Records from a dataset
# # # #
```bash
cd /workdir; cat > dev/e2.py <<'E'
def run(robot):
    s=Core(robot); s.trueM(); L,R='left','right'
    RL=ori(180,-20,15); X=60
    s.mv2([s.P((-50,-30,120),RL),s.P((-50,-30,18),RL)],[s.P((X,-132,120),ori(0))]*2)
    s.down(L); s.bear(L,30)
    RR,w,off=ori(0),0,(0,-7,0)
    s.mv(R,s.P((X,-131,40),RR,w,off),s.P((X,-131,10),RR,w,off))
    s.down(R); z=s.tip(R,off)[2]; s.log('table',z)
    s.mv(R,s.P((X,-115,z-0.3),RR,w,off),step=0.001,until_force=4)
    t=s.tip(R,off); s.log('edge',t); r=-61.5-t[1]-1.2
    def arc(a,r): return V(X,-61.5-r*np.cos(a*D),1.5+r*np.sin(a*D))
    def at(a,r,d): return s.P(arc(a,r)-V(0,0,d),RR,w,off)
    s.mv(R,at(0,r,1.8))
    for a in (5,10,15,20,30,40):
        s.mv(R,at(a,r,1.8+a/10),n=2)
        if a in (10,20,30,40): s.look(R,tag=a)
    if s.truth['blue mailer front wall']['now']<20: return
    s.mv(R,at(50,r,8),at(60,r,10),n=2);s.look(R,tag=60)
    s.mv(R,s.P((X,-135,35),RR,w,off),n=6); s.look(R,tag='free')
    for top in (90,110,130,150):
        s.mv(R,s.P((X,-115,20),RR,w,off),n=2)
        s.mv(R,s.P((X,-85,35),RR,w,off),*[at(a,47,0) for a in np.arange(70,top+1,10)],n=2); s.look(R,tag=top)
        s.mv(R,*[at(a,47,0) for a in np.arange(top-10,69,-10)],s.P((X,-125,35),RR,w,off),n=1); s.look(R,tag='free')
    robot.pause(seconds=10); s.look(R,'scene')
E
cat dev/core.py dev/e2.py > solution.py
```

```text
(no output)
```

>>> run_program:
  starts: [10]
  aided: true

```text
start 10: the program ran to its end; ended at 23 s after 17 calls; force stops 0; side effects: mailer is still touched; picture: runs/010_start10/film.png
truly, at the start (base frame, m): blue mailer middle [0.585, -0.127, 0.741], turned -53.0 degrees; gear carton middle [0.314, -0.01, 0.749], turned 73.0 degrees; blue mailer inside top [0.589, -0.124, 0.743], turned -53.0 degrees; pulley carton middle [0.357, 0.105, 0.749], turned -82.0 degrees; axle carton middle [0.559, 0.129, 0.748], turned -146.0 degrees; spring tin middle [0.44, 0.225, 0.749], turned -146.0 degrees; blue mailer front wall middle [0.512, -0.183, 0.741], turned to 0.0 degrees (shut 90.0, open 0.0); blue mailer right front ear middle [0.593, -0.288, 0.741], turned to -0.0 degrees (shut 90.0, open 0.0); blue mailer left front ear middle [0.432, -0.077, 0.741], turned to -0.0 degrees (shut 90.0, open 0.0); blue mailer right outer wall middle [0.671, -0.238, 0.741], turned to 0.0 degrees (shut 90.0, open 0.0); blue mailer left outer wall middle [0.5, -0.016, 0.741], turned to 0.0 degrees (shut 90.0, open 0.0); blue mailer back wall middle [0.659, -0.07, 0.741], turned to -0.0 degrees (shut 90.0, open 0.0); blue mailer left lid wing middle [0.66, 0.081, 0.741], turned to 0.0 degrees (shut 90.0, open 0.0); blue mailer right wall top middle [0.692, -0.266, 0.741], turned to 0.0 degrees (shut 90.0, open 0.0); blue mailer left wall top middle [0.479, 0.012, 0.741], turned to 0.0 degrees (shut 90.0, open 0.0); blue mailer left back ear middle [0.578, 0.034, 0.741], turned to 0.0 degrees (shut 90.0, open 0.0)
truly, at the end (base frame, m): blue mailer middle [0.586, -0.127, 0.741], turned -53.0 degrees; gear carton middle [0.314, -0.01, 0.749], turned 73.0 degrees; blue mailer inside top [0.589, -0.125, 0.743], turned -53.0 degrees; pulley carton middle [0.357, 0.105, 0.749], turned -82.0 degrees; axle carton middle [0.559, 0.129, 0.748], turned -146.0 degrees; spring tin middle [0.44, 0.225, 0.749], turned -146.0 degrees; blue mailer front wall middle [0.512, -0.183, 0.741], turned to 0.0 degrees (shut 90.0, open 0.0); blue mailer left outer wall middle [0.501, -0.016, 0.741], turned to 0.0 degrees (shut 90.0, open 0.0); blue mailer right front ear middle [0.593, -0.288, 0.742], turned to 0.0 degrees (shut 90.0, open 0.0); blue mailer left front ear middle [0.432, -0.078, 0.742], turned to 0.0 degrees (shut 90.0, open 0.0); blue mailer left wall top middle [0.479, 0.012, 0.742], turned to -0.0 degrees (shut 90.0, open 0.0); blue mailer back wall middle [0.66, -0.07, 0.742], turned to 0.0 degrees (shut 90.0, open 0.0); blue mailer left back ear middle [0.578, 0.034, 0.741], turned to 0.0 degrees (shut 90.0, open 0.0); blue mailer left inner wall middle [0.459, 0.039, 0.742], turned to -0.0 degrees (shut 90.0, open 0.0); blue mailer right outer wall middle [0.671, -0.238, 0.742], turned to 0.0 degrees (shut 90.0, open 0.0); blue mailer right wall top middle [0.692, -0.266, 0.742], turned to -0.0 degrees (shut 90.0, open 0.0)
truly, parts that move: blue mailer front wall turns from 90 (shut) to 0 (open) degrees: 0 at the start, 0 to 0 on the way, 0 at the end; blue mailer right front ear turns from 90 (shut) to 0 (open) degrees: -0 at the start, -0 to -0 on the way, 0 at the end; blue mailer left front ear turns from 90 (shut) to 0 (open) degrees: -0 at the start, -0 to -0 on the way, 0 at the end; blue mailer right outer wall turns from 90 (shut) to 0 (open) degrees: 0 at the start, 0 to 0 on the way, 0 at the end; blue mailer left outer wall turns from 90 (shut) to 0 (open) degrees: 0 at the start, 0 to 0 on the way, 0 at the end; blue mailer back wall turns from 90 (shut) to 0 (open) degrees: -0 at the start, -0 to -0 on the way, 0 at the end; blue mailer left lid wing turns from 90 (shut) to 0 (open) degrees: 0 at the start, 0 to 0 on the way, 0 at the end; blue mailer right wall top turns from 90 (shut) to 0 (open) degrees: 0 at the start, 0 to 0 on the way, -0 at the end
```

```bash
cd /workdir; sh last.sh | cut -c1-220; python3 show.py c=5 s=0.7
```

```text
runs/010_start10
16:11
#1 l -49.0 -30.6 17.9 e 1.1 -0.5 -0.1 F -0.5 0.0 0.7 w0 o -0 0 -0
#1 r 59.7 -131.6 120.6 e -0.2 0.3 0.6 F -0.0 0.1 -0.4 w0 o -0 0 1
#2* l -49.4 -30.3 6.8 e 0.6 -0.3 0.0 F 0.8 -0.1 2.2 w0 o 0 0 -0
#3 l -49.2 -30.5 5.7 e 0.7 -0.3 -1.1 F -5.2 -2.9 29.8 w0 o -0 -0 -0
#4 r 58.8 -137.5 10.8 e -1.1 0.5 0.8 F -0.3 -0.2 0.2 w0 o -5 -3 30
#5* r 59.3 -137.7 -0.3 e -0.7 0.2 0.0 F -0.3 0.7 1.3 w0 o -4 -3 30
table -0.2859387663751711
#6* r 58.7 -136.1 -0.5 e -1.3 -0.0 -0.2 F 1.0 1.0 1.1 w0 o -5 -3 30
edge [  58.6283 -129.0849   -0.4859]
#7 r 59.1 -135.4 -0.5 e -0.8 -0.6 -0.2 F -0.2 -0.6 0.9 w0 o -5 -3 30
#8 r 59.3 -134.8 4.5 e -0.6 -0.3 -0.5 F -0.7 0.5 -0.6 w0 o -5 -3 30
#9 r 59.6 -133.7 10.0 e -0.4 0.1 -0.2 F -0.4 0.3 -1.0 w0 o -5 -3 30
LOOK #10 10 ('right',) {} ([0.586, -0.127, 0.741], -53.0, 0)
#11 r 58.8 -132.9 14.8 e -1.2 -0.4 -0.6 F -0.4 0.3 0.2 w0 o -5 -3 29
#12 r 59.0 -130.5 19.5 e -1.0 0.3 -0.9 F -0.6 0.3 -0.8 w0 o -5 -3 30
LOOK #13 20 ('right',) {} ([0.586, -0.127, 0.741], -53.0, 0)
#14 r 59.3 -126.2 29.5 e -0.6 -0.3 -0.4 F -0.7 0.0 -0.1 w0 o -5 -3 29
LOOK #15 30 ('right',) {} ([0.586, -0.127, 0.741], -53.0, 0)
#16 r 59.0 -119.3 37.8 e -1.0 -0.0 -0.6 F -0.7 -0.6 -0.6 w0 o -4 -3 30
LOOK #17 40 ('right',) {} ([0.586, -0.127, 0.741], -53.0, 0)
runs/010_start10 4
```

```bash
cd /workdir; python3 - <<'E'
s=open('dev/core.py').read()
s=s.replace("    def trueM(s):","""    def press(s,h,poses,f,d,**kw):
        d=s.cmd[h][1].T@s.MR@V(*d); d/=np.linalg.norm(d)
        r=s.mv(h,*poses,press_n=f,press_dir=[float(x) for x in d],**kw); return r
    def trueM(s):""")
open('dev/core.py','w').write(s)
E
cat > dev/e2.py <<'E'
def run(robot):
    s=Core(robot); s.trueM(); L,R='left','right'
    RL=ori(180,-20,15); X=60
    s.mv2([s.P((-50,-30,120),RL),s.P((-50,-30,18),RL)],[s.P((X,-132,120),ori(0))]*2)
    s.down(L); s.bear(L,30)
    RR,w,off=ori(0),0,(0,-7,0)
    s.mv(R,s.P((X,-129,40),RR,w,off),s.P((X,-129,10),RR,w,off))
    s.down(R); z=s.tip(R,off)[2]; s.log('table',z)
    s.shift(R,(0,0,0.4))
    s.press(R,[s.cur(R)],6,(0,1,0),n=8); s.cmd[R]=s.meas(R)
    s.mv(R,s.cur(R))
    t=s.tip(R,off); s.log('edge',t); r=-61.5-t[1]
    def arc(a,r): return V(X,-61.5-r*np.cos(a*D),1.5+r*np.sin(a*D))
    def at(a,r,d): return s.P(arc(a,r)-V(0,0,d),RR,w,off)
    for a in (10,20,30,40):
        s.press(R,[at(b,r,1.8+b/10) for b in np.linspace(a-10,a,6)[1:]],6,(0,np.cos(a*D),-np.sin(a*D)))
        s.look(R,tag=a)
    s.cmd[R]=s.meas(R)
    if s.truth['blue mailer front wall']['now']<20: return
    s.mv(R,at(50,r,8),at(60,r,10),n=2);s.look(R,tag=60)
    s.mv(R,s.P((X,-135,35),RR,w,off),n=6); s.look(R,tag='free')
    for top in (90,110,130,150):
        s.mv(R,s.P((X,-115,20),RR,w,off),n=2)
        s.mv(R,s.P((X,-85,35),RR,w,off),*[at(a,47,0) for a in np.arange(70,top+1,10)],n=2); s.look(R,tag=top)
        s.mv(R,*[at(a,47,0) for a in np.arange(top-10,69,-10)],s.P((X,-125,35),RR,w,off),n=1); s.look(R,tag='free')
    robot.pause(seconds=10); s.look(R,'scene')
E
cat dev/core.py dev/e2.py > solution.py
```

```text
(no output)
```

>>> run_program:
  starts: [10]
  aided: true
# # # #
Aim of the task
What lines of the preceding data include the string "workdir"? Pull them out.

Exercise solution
cd /workdir; cat > dev/e2.py <<'E'
cd /workdir; sh last.sh | cut -c1-220; python3 show.py c=5 s=0.7
cd /workdir; python3 - <<'E'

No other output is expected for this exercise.